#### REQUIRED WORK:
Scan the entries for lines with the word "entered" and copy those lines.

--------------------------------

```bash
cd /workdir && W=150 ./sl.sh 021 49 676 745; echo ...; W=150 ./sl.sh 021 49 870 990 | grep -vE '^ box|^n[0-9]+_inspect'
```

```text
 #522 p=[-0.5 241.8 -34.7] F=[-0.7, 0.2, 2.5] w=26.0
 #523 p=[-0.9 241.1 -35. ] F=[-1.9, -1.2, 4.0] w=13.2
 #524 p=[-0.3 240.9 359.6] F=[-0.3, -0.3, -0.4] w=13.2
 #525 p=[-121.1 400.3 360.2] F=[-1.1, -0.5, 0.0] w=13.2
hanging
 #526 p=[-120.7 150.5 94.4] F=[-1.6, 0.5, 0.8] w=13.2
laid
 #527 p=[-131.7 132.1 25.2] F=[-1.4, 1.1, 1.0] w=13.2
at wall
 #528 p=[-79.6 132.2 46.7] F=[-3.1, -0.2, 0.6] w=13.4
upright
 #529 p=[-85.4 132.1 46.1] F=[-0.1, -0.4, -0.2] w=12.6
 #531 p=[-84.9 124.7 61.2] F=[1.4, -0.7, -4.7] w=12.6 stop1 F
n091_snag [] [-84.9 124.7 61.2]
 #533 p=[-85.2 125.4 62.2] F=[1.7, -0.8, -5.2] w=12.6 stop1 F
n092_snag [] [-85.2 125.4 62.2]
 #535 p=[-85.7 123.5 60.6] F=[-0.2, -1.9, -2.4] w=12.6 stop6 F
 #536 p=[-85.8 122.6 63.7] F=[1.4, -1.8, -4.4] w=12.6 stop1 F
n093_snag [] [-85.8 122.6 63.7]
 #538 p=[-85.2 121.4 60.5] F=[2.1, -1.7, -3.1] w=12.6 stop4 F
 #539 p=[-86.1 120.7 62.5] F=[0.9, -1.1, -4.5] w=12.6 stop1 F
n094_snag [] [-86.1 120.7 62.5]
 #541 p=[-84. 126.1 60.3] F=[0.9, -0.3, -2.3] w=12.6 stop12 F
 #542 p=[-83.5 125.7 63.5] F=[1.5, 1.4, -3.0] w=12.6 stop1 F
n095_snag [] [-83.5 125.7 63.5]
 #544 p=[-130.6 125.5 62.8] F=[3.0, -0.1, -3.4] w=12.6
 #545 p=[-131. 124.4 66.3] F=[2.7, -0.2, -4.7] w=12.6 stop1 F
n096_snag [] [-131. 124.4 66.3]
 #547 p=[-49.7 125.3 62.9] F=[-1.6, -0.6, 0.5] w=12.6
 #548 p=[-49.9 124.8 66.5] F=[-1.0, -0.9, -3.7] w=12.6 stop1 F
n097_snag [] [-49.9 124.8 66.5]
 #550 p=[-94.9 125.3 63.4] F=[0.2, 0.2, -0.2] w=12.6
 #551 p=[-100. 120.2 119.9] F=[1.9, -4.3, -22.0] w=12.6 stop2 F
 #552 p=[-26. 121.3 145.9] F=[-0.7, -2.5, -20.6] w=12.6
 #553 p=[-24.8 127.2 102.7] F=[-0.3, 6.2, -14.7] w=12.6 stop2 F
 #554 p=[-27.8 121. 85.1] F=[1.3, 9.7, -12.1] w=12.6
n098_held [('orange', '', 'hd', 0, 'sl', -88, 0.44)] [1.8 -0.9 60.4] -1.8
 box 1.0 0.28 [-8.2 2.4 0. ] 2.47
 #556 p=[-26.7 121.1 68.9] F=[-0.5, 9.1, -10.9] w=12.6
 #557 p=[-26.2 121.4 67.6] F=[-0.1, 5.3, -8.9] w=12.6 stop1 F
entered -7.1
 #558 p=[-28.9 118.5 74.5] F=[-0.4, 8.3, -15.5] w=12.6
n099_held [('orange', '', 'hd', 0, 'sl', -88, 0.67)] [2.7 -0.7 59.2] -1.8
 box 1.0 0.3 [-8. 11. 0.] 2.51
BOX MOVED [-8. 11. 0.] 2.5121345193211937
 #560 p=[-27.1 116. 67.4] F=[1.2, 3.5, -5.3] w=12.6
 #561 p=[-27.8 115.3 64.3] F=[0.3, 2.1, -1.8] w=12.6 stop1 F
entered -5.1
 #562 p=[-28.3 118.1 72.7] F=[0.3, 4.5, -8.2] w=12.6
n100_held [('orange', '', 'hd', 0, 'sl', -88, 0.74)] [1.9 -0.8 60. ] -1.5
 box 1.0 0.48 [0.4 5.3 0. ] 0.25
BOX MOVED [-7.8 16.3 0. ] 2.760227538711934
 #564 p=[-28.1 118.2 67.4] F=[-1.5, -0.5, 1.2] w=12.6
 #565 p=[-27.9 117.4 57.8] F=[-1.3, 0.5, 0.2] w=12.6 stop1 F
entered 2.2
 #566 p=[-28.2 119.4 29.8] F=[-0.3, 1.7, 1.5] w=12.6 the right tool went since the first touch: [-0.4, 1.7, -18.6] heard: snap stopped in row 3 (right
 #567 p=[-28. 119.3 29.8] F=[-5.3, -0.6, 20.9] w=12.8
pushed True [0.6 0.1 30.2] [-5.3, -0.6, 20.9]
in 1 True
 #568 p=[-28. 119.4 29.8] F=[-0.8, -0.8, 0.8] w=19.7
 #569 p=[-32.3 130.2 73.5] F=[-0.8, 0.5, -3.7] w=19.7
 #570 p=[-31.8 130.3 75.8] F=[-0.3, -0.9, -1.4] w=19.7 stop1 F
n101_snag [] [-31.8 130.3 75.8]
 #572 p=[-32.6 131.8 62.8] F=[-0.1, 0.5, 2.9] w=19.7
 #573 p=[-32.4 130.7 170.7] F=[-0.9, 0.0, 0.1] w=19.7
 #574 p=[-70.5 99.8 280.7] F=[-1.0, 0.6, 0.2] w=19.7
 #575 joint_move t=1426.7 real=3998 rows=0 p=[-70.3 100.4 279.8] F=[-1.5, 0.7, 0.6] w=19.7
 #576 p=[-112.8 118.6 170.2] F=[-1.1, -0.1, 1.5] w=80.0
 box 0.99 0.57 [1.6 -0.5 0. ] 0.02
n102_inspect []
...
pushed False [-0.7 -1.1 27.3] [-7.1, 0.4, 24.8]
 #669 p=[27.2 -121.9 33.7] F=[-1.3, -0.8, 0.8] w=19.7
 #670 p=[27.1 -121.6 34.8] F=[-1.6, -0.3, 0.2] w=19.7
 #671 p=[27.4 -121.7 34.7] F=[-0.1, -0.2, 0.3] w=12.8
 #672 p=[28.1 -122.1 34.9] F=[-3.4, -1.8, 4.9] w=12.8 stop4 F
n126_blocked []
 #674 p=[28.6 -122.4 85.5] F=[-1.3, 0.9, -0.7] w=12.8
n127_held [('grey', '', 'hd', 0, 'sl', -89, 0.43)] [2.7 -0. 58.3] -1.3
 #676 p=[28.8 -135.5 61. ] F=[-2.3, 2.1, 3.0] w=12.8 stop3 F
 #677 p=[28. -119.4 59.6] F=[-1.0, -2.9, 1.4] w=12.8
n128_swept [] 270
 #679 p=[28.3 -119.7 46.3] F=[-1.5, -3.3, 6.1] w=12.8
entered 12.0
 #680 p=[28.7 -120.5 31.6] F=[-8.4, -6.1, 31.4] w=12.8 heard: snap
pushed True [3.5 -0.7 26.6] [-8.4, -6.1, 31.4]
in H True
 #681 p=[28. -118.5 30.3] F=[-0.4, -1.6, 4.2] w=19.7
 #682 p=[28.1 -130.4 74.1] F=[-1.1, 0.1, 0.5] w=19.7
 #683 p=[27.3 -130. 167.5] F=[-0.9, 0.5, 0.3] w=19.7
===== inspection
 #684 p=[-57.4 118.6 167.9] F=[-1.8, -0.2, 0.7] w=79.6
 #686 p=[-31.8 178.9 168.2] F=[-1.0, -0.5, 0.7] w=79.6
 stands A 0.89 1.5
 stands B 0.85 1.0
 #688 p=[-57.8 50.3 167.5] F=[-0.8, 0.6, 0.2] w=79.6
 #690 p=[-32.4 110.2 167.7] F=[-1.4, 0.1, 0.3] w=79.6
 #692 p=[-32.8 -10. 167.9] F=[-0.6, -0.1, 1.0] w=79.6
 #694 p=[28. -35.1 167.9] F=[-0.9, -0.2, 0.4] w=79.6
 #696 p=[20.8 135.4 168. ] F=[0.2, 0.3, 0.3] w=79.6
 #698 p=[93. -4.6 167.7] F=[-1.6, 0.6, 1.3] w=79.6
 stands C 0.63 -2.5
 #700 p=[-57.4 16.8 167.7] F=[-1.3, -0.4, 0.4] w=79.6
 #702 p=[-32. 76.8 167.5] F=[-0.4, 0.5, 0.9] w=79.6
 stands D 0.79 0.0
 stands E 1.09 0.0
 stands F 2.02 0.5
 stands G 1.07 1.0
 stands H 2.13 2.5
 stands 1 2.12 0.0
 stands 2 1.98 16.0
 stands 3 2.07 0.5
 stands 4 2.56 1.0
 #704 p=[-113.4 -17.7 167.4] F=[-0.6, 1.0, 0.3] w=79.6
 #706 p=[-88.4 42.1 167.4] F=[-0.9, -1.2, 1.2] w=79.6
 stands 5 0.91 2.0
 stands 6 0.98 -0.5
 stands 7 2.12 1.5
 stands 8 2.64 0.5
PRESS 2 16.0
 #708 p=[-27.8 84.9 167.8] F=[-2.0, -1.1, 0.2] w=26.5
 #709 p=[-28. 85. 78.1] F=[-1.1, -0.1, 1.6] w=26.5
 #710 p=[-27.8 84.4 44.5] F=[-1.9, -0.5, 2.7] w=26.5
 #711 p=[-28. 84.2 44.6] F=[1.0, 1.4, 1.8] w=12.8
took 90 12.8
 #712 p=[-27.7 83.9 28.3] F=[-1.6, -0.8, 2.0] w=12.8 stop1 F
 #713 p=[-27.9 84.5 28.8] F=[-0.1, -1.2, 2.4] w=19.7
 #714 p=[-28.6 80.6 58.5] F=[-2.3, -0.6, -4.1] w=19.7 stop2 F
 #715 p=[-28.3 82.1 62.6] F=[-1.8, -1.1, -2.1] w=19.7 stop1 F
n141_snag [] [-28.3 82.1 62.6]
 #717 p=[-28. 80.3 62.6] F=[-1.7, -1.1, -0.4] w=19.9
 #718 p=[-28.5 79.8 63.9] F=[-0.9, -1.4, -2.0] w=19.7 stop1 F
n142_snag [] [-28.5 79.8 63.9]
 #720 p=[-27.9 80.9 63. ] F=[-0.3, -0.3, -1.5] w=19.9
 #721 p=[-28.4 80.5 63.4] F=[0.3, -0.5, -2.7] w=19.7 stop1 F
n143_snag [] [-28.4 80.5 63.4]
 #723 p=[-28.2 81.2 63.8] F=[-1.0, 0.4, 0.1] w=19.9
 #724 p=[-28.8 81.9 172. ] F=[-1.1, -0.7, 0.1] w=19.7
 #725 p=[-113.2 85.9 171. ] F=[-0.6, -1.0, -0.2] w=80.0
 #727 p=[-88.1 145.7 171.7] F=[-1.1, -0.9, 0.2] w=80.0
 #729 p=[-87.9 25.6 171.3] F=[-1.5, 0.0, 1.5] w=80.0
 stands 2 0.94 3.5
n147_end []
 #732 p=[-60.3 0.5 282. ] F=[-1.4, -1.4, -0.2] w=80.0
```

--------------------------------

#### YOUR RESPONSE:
entered -7.1
entered -5.1
entered 2.2
entered 12.0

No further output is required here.